In 2012, the conservative MP for Kitchener Centre, Stephen Woodworth, filed a modest motion proposing a re-examination of Canada’s seventeenth-century definition of human personhood in light of 21st century scientific knowledge. His motion proposed no new laws and merely recognized the fact that a 400-year-old notion of prenatal life might be a little out of date. Predictably, however, this sensible measure met with the breathless indignation and spluttering condemnation of pro-abortion pundits and opposition politicians alike. But precisely by opposing such a reasonable proposal, Woodworth’s adversaries proved the point: Canada desperately needs to discuss this crucially important issue with calm, open-minded maturity.

Canada’s record on what are commonly called “human rights issues” is the envy of the world. Except for the shameful shenanigans of human rights tribunals – as well as some distressing recent curtailments of religious freedom

 – Canada rightly boasts of its record, and justly reproaches repressive regimes like Syria, Iran, and Red China for their flagrant violations of their citizens’ freedoms of religion, assembly, and speech. And yet, Canada’s moral leadership is fatally marred by an internal contradiction which makes such censures seem like a list of motes from a people blind to the beam in their own eye.

In western nations with proud traditions of justice, violations of human rights can only occur when essential definitions are compromised by what we could call “moral gerrymandering.” The atrocities of the 20th-century illustrated with tragic clarity that the greatest threat to human rights is not their incomplete enumeration, as if unknown rights were the only ones at risk: rather, the greatest threat to human rights exists at the perimeter of the definition of personhood.
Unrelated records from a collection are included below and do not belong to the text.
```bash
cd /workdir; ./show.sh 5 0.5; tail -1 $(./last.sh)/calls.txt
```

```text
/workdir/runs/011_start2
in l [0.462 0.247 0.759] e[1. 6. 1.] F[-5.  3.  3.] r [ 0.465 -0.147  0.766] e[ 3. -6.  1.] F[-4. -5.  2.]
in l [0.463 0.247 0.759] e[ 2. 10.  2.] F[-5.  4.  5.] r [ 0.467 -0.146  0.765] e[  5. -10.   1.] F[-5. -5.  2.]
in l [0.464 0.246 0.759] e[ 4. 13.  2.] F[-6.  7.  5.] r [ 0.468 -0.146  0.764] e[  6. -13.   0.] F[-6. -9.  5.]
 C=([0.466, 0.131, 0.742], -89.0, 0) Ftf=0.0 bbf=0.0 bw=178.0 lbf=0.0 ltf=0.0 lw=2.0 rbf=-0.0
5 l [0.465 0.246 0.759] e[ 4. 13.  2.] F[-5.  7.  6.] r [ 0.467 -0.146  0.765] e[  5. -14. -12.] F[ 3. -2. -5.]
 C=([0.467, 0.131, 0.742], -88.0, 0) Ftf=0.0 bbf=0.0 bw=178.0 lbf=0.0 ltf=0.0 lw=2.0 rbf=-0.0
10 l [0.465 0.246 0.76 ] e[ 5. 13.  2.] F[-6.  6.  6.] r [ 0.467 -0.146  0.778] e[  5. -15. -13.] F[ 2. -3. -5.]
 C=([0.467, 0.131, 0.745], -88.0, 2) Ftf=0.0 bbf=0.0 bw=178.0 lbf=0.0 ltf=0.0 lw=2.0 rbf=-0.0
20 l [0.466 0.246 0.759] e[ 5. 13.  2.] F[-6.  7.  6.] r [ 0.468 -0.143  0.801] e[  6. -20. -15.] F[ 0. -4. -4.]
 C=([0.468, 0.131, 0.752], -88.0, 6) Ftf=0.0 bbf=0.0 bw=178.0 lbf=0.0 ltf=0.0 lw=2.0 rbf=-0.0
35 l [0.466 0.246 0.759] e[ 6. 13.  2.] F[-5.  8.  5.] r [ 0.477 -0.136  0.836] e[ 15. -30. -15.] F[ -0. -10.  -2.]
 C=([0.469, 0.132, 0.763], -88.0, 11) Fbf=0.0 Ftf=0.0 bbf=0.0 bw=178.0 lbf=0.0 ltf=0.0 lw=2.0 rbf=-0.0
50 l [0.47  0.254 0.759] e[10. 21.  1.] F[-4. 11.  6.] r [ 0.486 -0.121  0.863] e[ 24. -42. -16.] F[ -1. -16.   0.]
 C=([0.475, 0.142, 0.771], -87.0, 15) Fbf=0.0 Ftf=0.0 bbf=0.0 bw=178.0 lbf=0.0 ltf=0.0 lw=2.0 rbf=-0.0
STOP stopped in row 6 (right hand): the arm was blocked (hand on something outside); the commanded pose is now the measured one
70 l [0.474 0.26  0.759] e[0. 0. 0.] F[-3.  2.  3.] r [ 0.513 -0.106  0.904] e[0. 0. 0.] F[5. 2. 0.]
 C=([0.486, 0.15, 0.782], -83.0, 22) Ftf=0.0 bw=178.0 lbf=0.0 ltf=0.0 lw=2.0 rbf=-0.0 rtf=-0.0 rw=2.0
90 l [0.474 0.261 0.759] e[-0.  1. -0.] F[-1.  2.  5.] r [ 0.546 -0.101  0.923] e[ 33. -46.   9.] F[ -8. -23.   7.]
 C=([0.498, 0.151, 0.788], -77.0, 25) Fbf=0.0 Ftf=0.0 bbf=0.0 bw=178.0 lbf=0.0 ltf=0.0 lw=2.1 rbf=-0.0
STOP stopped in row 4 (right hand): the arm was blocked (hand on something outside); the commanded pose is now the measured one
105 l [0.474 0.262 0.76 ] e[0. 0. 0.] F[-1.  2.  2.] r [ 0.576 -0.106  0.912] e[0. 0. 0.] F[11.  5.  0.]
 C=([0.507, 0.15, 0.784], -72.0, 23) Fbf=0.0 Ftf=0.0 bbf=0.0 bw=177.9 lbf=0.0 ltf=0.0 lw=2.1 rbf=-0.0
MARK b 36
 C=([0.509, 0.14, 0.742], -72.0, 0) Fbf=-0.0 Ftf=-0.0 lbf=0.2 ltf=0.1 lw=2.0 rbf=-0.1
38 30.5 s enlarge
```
If this definition does not encompass every citizen at every stage of life, if personhood is tendentiously defined, then the dignity of man can be violated with impunity, Charters and tribunals notwithstanding.

Human rights, thus, rest upon the weak lynchpin of a legal technicality: rights are only held by persons, and if the definition of personhood is not given its full and proper purview, flagrant injustices ensue.  More essential, then, than even the right to life is what Hannah Arendt called the right to have rights, that tautological identification of the human person as a person. When this essential intuition is codified in law, we honour the holy endowment which is the wellspring of every right: the human person, created in the image and likeness of the Creator, bears the unmistakable mark of this arch-right, and we recognize all other rights – to life, to liberty, to virtue – by the light of this divine sign.

To save such sacred rights from those who have detrimentally redefined the boarders of their defence, Woodworth has proposed that we take a sober look at the legal conceit that ought to make any modern person blush with shame: that reprehensible fiction, which is currently the law of the land, that human life only begins when the umbilical cord is severed. Ceremonial ribbon cuttings mark the beginning of buildings, not the lives of men, which, instead, span an unbroken continuum from an embryonic dawn to the twilight of old age.

For raising the profile of personhood so prominently with his motion, The Interim celebrates Stephen Woodworth as its person of the year. To be sure, Woodworth is an unlikely hero, proposing nothing more radical than a simple discussion. But to those who would impede the cry of conscience from being echoed in the law, nothing is more dangerous than a plain examination of fact. For the personhood of the unborn child speaks for itself. And we are deeply grateful that Woodworth has shown courage enough to speak up for them.